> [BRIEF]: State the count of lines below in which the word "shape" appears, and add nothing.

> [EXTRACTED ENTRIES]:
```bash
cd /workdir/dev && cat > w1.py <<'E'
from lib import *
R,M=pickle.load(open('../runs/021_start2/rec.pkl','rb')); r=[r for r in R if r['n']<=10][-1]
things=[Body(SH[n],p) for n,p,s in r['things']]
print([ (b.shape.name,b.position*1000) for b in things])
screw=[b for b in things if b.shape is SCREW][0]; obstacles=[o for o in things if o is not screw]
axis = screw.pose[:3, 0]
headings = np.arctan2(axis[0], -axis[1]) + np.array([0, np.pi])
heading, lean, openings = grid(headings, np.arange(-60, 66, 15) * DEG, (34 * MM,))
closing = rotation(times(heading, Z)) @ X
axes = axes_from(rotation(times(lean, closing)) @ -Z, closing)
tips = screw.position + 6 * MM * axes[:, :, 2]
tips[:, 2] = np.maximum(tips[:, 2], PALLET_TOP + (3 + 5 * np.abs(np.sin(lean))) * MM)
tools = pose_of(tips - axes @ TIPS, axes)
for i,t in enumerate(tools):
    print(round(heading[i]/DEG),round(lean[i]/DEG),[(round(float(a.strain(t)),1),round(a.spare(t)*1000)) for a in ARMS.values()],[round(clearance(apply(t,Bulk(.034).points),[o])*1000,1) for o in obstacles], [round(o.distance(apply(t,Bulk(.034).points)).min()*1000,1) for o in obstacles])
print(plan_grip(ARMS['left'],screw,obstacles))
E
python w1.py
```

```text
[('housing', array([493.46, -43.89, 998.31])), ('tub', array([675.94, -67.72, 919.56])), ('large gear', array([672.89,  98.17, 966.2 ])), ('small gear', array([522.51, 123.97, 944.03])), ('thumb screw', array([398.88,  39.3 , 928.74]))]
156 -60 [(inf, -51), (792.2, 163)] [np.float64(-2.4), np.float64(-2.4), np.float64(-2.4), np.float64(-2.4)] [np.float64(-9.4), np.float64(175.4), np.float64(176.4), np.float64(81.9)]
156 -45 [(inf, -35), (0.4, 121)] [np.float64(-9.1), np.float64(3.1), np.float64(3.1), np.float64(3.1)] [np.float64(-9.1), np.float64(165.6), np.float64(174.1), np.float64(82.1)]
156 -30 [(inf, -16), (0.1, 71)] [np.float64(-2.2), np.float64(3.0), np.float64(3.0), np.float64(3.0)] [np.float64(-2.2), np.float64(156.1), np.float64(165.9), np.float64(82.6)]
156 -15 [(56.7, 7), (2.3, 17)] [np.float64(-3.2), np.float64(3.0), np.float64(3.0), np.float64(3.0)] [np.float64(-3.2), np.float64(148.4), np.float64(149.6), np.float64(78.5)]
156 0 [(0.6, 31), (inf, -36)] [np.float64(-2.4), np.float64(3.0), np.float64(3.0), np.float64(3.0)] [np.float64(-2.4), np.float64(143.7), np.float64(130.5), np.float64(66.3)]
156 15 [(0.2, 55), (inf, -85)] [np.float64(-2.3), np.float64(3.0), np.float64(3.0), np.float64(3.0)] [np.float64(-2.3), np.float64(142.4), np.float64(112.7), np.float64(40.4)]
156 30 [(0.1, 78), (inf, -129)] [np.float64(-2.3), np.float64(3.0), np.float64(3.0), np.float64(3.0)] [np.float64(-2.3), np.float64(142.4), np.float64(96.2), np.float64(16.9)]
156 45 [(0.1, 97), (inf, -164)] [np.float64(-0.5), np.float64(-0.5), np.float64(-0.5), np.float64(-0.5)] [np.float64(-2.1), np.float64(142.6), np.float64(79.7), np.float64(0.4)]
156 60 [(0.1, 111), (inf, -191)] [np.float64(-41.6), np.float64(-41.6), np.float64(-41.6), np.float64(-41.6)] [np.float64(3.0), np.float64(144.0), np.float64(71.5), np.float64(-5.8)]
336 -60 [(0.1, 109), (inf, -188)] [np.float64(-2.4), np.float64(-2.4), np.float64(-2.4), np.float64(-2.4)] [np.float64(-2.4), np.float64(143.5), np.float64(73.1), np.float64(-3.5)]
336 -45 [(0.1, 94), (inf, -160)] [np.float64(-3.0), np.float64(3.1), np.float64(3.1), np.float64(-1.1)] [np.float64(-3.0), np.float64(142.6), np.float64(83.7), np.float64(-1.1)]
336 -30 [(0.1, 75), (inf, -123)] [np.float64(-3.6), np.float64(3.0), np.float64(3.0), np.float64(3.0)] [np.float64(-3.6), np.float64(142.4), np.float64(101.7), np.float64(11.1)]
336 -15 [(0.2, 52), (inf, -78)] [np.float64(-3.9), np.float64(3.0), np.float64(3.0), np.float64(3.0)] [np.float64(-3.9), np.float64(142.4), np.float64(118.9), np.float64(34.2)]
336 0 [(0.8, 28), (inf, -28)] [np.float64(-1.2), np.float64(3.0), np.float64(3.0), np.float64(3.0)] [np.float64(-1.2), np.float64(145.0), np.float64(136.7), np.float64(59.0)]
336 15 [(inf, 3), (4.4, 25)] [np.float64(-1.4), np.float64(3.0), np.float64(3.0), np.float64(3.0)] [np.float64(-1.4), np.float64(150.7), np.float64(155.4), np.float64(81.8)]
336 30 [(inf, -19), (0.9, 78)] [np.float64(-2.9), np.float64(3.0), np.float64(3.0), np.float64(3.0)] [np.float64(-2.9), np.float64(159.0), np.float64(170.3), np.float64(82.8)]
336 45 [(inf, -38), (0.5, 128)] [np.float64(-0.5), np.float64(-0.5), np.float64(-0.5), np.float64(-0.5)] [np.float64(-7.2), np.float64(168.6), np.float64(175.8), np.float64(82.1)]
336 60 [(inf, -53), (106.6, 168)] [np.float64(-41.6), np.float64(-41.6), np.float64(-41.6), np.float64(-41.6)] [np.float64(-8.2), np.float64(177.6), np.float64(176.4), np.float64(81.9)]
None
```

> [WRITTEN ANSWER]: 2